Le « compromis de vente » désigne dans la pratique le contrat sous seing privé qui constate une vente immobilière.

Par principe, le compromis de vente vaut vente (article 1589 du Code civil) car l'acte authentique ne fait que réitérer la vente.

Les héritiers seront ainsi obligés de signer l’acte authentique à la place du défunt.

En effet, selon le code civil « les héritiers désignés par la loi sont saisis de plein droit des biens, droits et actions du défunt » et « on est censé avoir stipulé pour soi et pour ses héritiers et ayants cause, à moins que le contraire ne soit exprimé ou ne résulte de la nature de la convention ».

A cet égard, la Cour de cassation a indiqué dans un arrêt du 8 septembre 2010 à propos d’une promesse unilatérale de vente d’immeuble que « si le promettant, qui a définitivement consenti à vendre, décède avant la levée de l'option, celle-ci peut être valablement levée contre ses héritiers tenus de la dette qu'il a contractée ».

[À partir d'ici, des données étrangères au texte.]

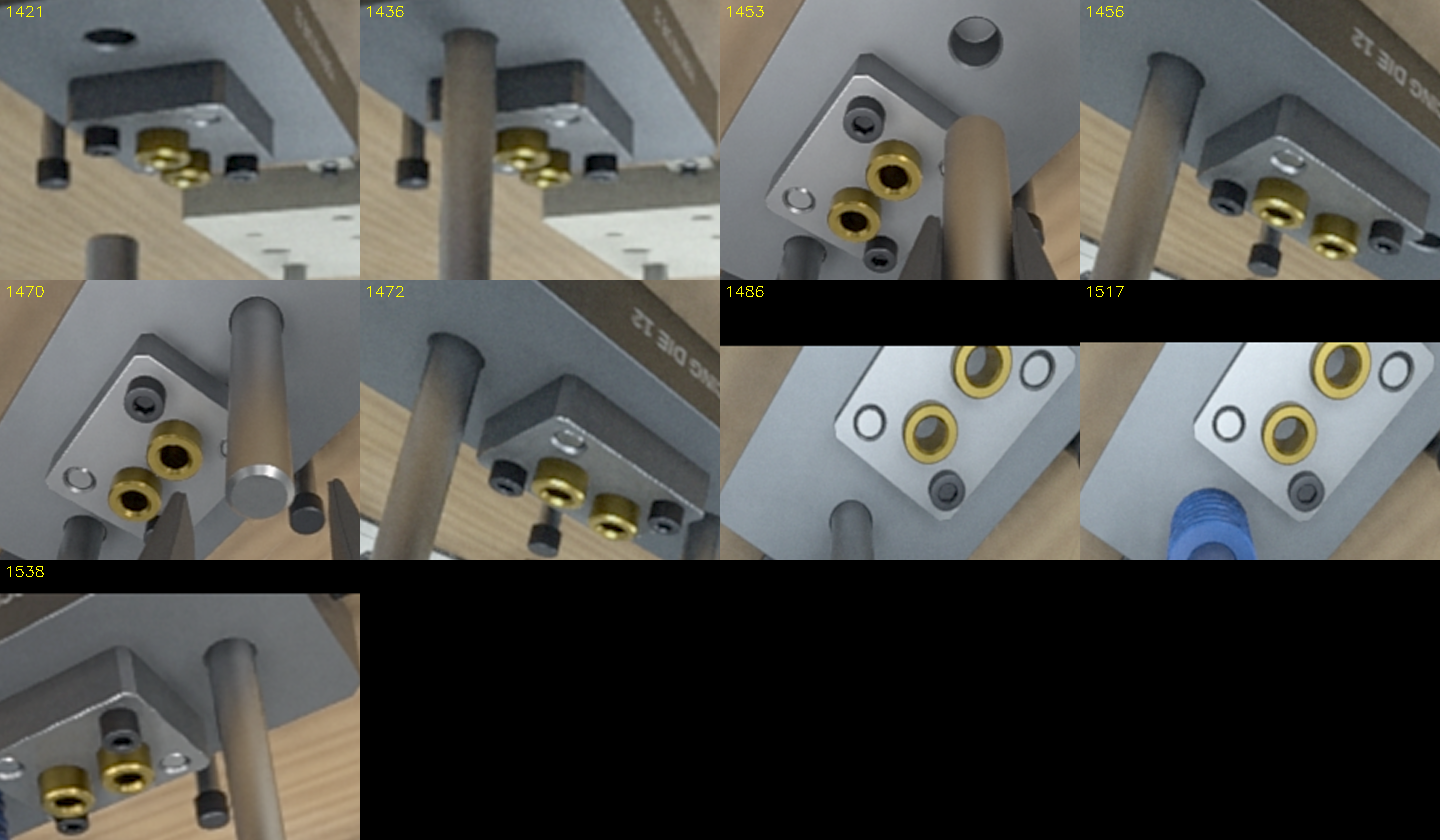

Le raisonnement est transposable au décès de l’acquéreur : l’acquéreur qui a signé le compromis de vente a définitivement donné son accord avant son décès.

Les parties peuvent cependant avoir fait de la signature de l’acte authentique une condition de formation de contrat. Ainsi, si l’acte authentique n’est pas signé, la vente n’aura jamais existé.
Il est possible également de prévoir que la survie des parties est une condition suspensive conditionnant la réalisation du contrat. Par conséquent, en cas de décès de l'une des parties le contrat ne sera pas réalisé.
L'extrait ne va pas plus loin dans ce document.